結論 特許第1854595号発明の特許を無効とする。 審判費用は、被請求人の負担とする。 
理由 1.手続の経緯
(1)本件特許第1854595号発明(以下「本件発明」という。)は、昭和63年12月23日に出願され、出願公告(特公平5-60991号)後の平成6年7月7日に設定登録されたものである。
(2)これに対して、請求人は、平成7年4月11日付けで審判請求書を提出し、「本件発明は、その出願前に国内において頒布された刊行物に記載された発明であるから、特許法第29条第1項第3号の規定により特許を受けることができないものであり、その特許は、同法第123条第1項第2号の規定により無効とすべきである。」旨主張し、証拠方法として甲第1号証(特公昭56-12467号公報)を提出した。
(3)被請求人は、平成7年6月26日付けで答弁書及び訂正請求書を提出し、「1)本件審判請求に関し請求人が利害関係を有することを立証することを要求する。2)訂正後の発明は、甲第1号証に記載された発明ではない。」旨主張した。

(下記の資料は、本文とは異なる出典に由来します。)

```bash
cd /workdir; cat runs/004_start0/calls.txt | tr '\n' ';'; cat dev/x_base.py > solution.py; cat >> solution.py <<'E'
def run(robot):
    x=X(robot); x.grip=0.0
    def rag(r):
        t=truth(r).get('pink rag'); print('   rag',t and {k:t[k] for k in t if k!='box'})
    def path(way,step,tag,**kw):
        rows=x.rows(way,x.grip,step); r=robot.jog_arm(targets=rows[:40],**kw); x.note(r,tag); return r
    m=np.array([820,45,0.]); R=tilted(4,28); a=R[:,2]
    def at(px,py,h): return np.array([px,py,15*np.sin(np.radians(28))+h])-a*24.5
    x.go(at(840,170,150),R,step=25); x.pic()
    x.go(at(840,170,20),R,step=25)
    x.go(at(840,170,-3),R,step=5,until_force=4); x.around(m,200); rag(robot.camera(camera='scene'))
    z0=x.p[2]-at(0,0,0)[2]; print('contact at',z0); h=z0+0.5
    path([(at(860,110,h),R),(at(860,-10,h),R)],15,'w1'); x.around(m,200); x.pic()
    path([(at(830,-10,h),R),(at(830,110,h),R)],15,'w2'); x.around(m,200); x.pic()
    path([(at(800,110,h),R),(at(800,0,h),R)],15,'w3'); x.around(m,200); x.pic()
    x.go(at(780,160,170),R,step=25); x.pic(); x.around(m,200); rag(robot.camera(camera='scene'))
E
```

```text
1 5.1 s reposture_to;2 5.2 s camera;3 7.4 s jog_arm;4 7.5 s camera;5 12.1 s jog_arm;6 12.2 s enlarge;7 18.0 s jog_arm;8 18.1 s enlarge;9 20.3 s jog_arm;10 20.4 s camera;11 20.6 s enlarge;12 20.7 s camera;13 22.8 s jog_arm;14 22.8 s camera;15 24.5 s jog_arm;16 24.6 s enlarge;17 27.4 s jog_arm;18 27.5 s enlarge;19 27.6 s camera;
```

(4)請求人は、平成8年1月18日付けで第1回弁駁書を提出し、「1)本件審判請求に関し請求人は利害関係を有している。2)訂正後の発明は、甲第1号証に記載された発明である。」旨主張し、証拠方法として甲第2乃至4号証を提出した。
(5)当審では、平成8年2月9日付けで、「訂正後の発明は、甲第1号証に記載された発明であり、特許法第29条第1項第3号の規定により特許出願の際独立して特許を受けることができないものであるから、上記訂正は、特許法第134条第5項で準用する同法第126条第3項の規定に適合しない。」旨の訂正拒絶理由を通知した。
(6)これに対して、被請求人は、平成8年3月27日付けで意見書及び手続補正書を提出した。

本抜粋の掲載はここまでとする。